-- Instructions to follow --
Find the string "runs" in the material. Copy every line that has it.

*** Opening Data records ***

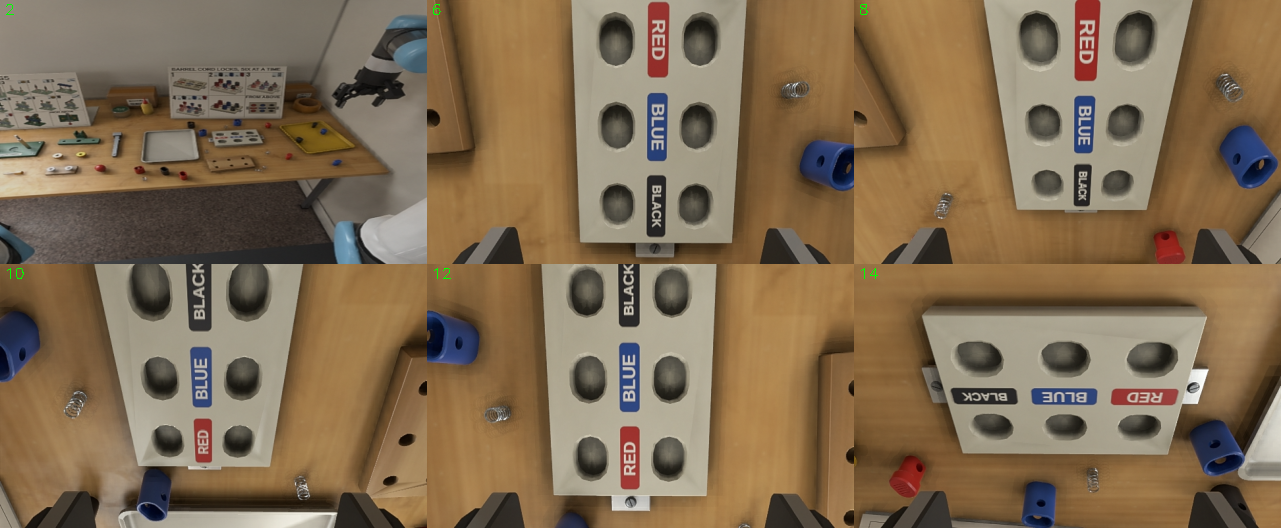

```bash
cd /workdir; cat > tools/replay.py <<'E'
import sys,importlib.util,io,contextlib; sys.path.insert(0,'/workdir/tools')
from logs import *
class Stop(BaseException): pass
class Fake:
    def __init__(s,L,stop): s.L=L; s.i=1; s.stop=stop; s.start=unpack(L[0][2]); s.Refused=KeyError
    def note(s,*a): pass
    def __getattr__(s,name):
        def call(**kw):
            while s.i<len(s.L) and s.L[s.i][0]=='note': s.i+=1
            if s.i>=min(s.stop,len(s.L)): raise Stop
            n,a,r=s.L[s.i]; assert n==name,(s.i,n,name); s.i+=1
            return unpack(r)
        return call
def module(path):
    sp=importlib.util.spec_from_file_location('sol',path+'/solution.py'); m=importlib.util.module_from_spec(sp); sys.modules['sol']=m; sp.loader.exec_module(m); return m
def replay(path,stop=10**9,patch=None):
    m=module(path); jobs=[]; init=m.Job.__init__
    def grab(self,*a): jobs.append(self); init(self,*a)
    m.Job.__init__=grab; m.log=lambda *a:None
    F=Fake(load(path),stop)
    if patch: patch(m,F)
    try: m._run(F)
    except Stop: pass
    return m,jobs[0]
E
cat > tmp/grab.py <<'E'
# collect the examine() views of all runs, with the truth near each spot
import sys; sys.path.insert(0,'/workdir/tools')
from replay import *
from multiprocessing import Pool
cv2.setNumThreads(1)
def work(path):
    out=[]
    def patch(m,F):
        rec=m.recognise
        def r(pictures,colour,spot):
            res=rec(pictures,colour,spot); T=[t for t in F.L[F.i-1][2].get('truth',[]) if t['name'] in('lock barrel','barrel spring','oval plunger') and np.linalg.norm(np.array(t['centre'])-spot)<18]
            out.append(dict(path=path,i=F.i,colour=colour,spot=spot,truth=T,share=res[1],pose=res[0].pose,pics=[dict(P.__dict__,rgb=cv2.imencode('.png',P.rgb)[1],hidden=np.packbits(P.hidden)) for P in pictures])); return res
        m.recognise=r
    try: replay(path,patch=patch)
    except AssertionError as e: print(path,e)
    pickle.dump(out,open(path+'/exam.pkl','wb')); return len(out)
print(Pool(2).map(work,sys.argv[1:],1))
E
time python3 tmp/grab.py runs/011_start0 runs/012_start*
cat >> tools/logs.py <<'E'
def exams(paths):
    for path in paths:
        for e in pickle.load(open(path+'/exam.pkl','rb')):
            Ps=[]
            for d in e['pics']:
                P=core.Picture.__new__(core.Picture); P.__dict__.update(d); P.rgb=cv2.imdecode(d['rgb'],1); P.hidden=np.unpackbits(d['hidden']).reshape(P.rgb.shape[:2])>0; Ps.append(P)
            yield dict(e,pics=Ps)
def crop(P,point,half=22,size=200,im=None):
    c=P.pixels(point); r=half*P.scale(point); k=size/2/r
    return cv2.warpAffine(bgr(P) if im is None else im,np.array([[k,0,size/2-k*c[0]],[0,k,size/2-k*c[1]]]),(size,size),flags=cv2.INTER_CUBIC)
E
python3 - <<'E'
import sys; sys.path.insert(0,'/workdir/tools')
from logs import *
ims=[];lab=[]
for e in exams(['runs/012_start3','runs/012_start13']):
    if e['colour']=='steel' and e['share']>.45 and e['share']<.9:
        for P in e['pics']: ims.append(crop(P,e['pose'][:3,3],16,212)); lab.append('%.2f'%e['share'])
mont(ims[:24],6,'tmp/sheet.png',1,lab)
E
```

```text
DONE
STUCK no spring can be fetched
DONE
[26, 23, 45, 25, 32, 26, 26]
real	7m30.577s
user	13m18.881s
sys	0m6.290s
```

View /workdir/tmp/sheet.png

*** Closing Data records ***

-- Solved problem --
# collect the examine() views of all runs, with the truth near each spot
time python3 tmp/grab.py runs/011_start0 runs/012_start*
for e in exams(['runs/012_start3','runs/012_start13']):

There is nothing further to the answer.